Она заходит в кухню. Солнечный свет просачивается через окно и распространяется по всей кухне. Чувствуется, что чисто, без запаха хлорки или других чистящих средств. Она дотягивается до верхней дверки шкафа и пытается достать кофе с верхней полки. Этот кофе с Коста Рики, ее любимый сорт, она варит его по случаю. Этот кофе не так легко найти, и она хранит его в глубине шкафа. От потягивания начинает болеть живот, боль отдает в левую ногу прямо до стоп. Она вскрикивает от боли, но все же достает кофе. Насыпает кофе в кофемолку, вздыхает. Живот снова прихватывает от боли. Она помолола кофе и нагнулась понюхать насыщенный теплый запах. Из шкафа она достает другую банку, с цикорием. Она слегка принюхивается, зная этот мягкий запах. Достает чайную ложку и смешивает с молотым кофе. Берет бутылку с водой со столешницы и наливает воды. В струе отражаются солнечные лучи. В этом плеске воды есть что-то жизнеутверждающее. Она включает кофеварку и прислушивается, как эта кофеварка начнет пыхтеть и потрескивать, чтобы приготовить для нее чашку кофе.

Ожидая кофе, она достает кружку, из которой пьет по выходным: эту кружку подарил ей знакомый из Швеции пару лет назад. Она наливает в кружку немного молока и кладет туда кусок сахара. Кофе готов. Она достает кофейник: ее кофе-машина варит почти на две чашки, и наливает себе в чашку. Какой знакомый этот звук: звук кофе, наливающегося в чашку. Это и успокаивает, и раздражает одновременно: как слова с несколькими непонятными значениями из языка, который она слышала всю жизнь, но никогда не понимала. Лина подносит кружку и слегка дует на кофе, добавляет свои звуки в беседу, в скучную музыку утра. Она делает небольшой глоток, ведь кофе еще горячий. Этот чудесный вкус – смесь кофе, цикория, молока и сахара. Возможно, эта какая-то химическая реакция или условный рефлекс, но ясность проносится по цепочке: от языка до головы. Она оживилась, и в гостиную идет уже смелее, но все же с осторожностью, держа чашку кофе.

Свой дом, а в особенности гостиную, она обставляла тщательно. Мебель в ее доме проста и удобна, и классическая, и современная. Она предвидела все, что может понадобиться ей или ее редким гостям. Если вдруг у нее будут гости, она готова сделать все, чтобы они чувствовали себя комфортно.

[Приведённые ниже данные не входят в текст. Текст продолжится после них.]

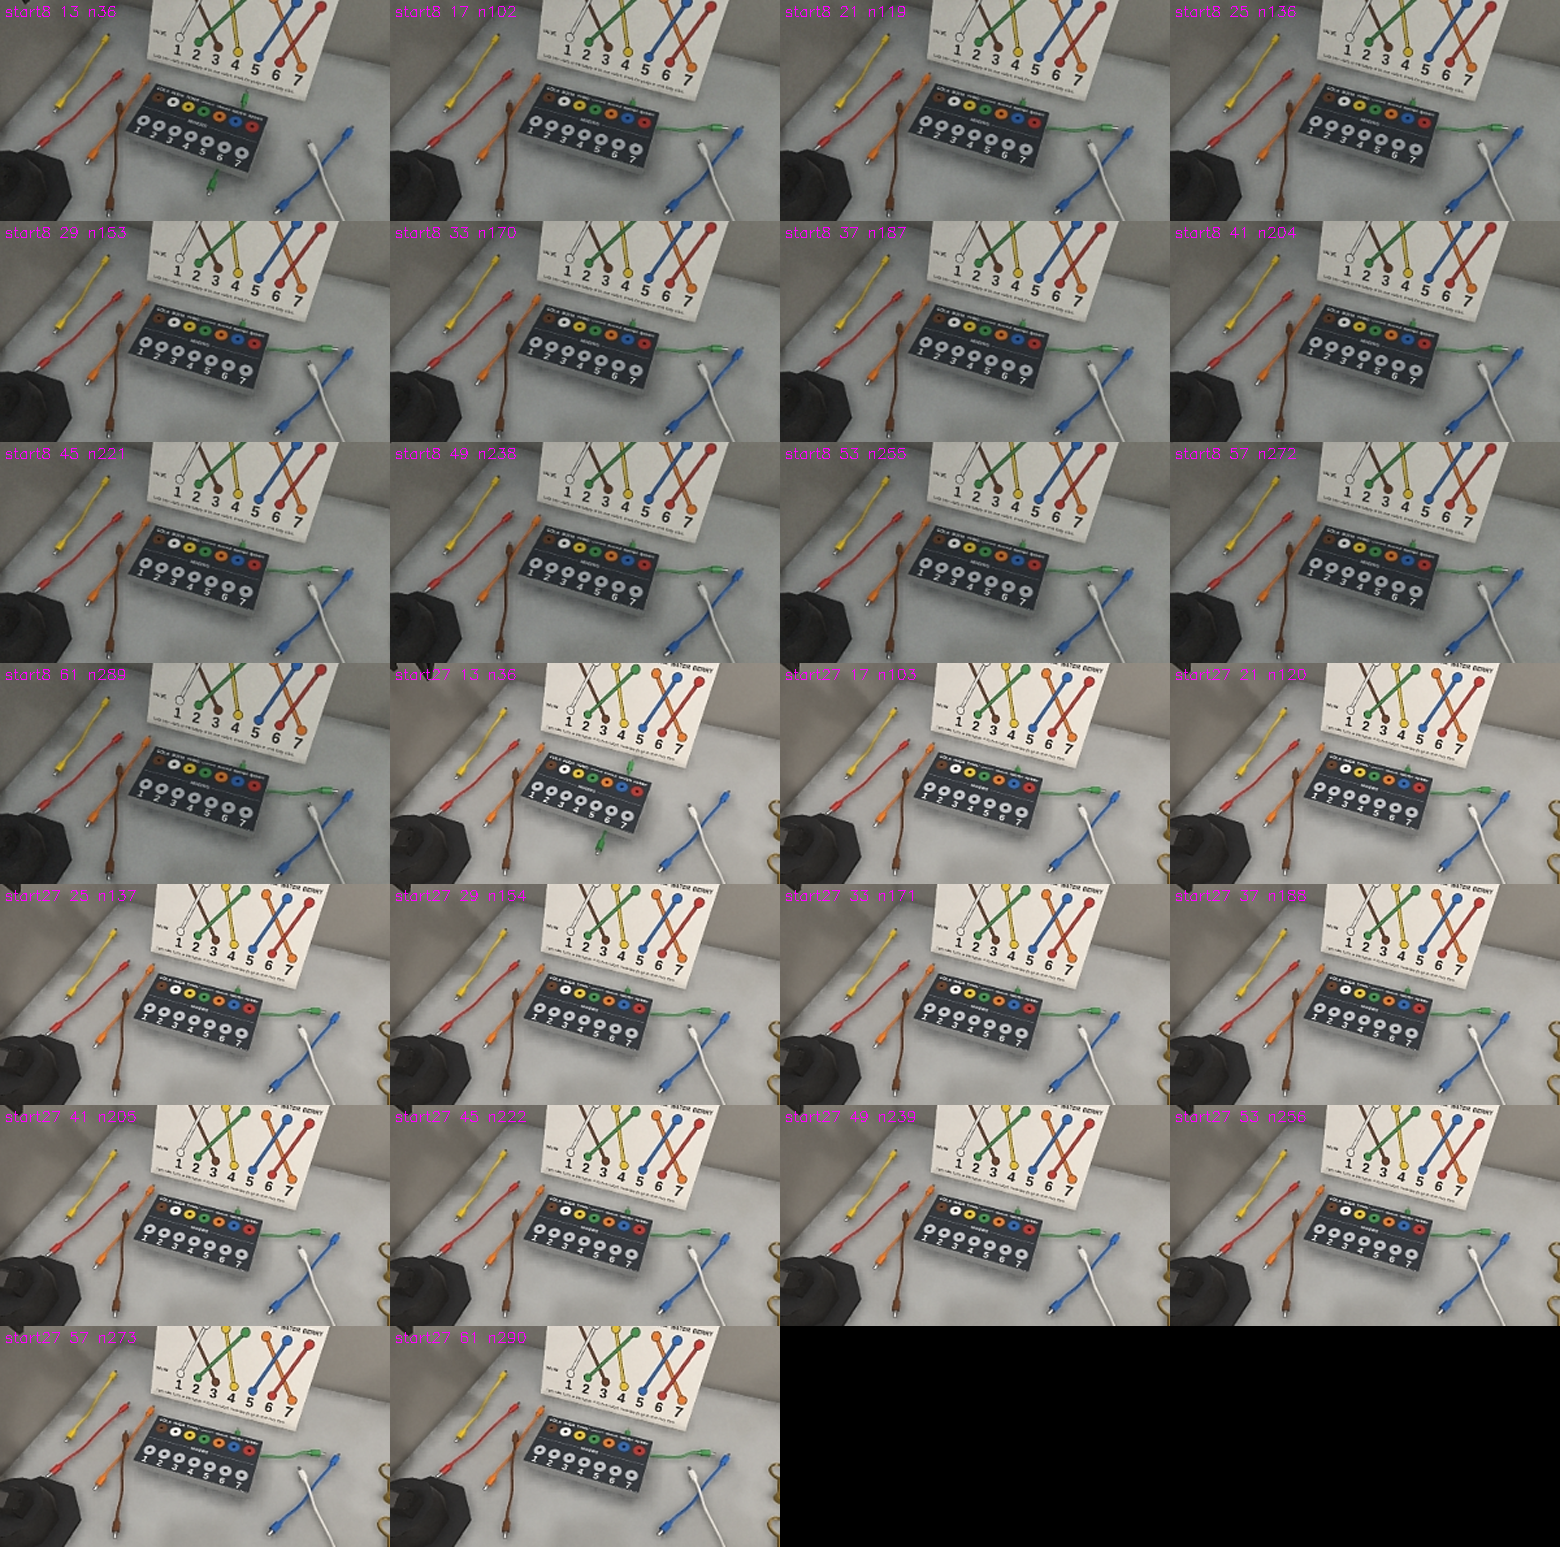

Она говорила себе: «У меня почти не бывает гостей, а если все же бывают, я хочу, чтобы они чувствовали себя уютно». Она сама себя считала отличной хозяйкой, хотя обычно и не принимала гостей.

На ее диване и креслах в гостиной приятно сидеть. Около одного из кресел стоит маленький столик с лампой для чтения: она усаживает здесь гостей.

На этом столике всегда лежала подставка-салфетка для стакана с напитком, который она подаст гостю, или для себя, когда одна. На эту подставку она поставила свой кофе и осторожно села в кресло, размещая себя, словно утка, приглаживающая перья после выхода из воды. От этого кольнуло в боку. На столике лежал фотоальбом, в котором были собраны ее лучшие фотографии за несколько лет.

Ей нравились картины Эндрю Уайета, и в своих фотографиях она пыталась их повторить. На картинах он часто изображал думающих людей. Этот художник рисовал фермерские домики, стены, окна и двери – и пейзажи выходили призрачными. Следуя этому веянию, она фотографировала бездомных, пожилых – они были грустные и сидели по одному. Двери она тоже запечатлела на камеру – в основном, старые двери, всегда закрытые, и они выходили как часть застывшего пейзажа. Ей нравилось чувство одиночества от этих фотографий.

Немногие понимали эти фотографии. В основном гости пролистывали быстро альбом и говорили, что это мило. Иногда говорили, что они мрачные, и это ее обижало. Этот альбом с фотографиями, это ее книга, содержит послание – то, что она хочет донести до своего гостя, до своего читателя. Может, эта часть ее скрытого желания иметь кого-нибудь, хоть кого-нибудь – одного вполне достаточно – кто бы мог услышать крик ее одиночества. Если бы только один человек увидел бы ее настоящую, понял бы и, возможно, полюбил, она, скорее всего, была бы счастлива, и жизнь бы сложилась. Но никто не видел, и никто не понимал – так, по крайней мере, она это видела.


Затем вдруг зазвонил телефон. Она отложила альбом, взяла телефон посмотреть, кто звонил, но отвечать не планировала. Это была ее приятельница, Лекси. Они вместе работали, уже много лет: Лина в финансовом отделе аналитиком, а Лекси – в отделе маркетинга. Обе пришли в эту компанию студентками на стажировку. Познакомились на семинарах. Когда Лина была на последнем курсе, Лекси помогла ей устроиться на стажировку в компанию, после чего она и получила работу.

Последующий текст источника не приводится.